While such control mechanisms often go unexamined, if we retain the goal of employing Bitcoin to hold up a mirror to gamespace, we can clearly see how its procedural arguments generate amazingly transparent and clear allegorithmic realizations about our lives as goldfarmers in gamespace. For example, Bitcoin’s allegorithms can help us call into question the motivations behind actual cultural phenomena of gold farming such as Amazon.com’s Film Production studio that offers to produce amateur user-generated films. This activity simultaneously re-directs creative potential and energy to an economic calculus (without a guaranteed reward) while potentially extending Amazon.com’s field of potential producers to everyone with a smart phone camera. Collapsing consumers and producers into miners (and film-makers) enables new forms of productivity (e.g., the chance to earn Bitcoins), while the means of distribution are entirely controlled by a company (or a software program). In this regard, Bitcoin allegorizes the neoliberal conversion of leisure time to the “standing reserve” (bestand), as the philosopher Martin Heidegger might put it. Bitcoin’s procedural message is that we should not be using our computational power for play in itself but for play entirely in the “means-ends” service of verifying Bitcoin transactions and hoping to earn actual bounties. Every minute we are not mining for Bitcoins, we are losing the chance to earn virtual value. As the ESEA Xbox360 scandal demonstrated, we can even set up our computers and smart phones to auto-mine for Bitcoins while we sleep.

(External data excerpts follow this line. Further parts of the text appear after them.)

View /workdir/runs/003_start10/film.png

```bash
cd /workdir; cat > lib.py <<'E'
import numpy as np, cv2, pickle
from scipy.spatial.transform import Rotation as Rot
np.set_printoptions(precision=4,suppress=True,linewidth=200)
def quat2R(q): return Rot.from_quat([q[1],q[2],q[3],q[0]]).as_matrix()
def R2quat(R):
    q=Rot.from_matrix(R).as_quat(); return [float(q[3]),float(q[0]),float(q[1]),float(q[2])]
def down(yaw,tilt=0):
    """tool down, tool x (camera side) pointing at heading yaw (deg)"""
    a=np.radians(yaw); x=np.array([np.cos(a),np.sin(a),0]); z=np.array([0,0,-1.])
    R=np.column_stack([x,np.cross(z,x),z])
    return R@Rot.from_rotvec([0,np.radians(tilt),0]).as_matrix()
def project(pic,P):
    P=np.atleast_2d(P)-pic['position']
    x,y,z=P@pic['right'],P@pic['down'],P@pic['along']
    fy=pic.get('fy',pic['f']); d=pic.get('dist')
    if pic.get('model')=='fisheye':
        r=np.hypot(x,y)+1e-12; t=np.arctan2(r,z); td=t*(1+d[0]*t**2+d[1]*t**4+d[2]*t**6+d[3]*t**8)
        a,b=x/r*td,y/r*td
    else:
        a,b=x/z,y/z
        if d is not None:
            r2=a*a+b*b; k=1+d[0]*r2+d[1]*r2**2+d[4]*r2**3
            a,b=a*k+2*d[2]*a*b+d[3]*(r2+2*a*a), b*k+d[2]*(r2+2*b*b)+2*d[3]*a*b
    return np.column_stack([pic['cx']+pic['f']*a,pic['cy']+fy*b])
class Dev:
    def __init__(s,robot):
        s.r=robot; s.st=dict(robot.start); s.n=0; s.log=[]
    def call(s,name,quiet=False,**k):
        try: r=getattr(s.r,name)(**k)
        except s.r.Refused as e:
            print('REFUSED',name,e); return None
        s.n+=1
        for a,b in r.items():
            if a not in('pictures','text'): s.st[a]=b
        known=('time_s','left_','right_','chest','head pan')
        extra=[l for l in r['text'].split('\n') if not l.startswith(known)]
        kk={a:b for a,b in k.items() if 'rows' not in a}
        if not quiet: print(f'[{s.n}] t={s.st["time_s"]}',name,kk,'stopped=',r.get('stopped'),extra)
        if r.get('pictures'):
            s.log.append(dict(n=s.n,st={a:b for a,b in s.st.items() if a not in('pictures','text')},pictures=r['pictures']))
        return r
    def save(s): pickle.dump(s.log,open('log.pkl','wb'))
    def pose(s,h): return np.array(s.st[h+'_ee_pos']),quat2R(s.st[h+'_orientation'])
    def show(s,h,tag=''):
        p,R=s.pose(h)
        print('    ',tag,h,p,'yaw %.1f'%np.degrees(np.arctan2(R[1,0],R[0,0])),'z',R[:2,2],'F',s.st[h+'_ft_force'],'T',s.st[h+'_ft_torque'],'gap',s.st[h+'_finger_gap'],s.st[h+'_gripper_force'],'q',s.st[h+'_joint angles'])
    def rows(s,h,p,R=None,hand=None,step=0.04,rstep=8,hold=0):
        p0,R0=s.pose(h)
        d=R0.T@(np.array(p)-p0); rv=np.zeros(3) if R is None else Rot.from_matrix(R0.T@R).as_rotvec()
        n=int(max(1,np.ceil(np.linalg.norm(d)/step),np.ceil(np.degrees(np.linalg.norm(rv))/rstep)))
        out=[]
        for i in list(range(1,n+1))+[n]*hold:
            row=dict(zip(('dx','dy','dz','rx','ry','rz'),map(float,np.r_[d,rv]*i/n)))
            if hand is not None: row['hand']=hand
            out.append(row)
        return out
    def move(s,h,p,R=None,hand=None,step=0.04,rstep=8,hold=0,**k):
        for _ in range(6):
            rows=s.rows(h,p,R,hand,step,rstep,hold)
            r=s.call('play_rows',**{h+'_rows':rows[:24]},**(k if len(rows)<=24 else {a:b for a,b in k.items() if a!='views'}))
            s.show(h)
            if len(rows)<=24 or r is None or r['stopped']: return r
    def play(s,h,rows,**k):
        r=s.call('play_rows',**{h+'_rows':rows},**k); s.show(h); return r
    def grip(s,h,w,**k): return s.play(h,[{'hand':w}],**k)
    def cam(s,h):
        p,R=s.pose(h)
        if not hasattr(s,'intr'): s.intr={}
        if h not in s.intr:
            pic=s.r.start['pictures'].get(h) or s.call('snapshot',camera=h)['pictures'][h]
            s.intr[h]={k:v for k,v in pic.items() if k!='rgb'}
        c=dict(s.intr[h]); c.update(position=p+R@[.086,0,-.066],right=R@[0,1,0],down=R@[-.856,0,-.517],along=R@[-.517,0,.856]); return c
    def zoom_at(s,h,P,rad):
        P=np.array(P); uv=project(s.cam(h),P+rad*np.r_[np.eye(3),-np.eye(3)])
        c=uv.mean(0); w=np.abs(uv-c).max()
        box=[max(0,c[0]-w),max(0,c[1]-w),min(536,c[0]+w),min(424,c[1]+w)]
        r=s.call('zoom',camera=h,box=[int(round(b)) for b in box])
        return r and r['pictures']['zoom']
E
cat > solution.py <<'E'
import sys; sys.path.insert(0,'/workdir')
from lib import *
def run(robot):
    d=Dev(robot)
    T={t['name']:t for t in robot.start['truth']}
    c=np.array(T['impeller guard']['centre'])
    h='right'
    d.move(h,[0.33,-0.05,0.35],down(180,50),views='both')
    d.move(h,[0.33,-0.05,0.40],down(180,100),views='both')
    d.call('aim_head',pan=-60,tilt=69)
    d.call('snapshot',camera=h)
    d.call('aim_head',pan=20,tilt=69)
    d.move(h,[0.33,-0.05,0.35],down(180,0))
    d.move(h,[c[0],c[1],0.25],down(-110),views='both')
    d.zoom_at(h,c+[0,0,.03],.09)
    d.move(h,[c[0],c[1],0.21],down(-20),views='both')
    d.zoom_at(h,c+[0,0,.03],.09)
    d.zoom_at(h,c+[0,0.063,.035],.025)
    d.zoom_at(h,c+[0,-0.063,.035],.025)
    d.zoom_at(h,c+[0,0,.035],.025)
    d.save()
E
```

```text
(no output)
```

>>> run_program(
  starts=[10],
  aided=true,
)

The Problem of Allegorithm in Bitcoin
Allegorithm in Wark’s and Galloway’s sense undeniably offers us a vocabulary through which we can see Bitcoin not merely as a neutral computational tool, but also as a complex rhetorical tool of neoliberalism. Arguably, Bitcoin is perhaps the most transparent allegory of algorithmic regulation in existence. Similar to Civilization III, Bitcoin’s algorithms adjust to the individual behaviors of players (miners and those making transactions) within the game. Yet, unlike in Civilization III, Bitcoin joins gamespace seamlessly to daily life because we can only play the game by becoming actual goldfarmers in its perfectly transparent simulation of neoliberal control techniques. Galloway clearly views simulation games such Sid Meyer’s Civilization as “perfect” or utopian allegorical means of revealing neoliberalism’s control. Wark more so than Galloway blurs the boundaries between daily life and videogames, but videogames still tend to remain this utopian (or dystopian) Platonic ideal for allegorical comparison. I suspect that both would view Bitcoin not as a proper allegorithm, but as part of gamespace and encourage us to find allegories for Bitcoin videogame that would reveal Bitcoin’s unique neoliberal mechanisms of control.
I believe, however, that Bitcoin represents a moment where the simulation games that Wark and Galloway are reading cannot properly allegorize algorithmic regulation and goldfarming. Allegorithm in Civilization occurs through the players’ mastery of the algorithm and intuition of control at the level of what they are directly presented with in the game. Unlike Ben Frye’s Deconstructulator that visualizes the compiler’s perception of the code in real time, there is no “monitor” in Second Life that reveals or models Linden Labs’s big data collection techniques that converts all players to micro-laborers whose aggregate actions in the game offer rich sources of data to support the system. When play itself is entangled with invisible mechanisms of gold farming, the sorts of videogames that are used to theorize allegorithm do not automatically offer the appropriate allegorithmic modeling of gold farming. In the World of Warcraft, the most evident allegorithm of gold farming does not occur through playing the game, but by simply observing non-procedural “cultural rhetoric”: the literal presence of Asian goldfarmers in the virtual world. In light of such difficulties finding appropriate allegories, what current videogame might we point to that would model the onset of the standing reserve of Amazon.com’s computational micro-labor? The Platonic videogame model of this process that would reveal an intuitive relationship to this specific technique of algorithmic control is precisely Bitcoin itself. I am in no way claiming that videogames, simulation games, or virtual worlds are incapable of allegorizing gold farming. The point is more that the general feeling of “control” and intuitive mastery of the algorithm in simulation games fail to actually model their own complicity in gold farming in comparison to Bitcoin’s highly visible and conscious mechanisms that both simulate and produce rhetorical subjects as gold farmers.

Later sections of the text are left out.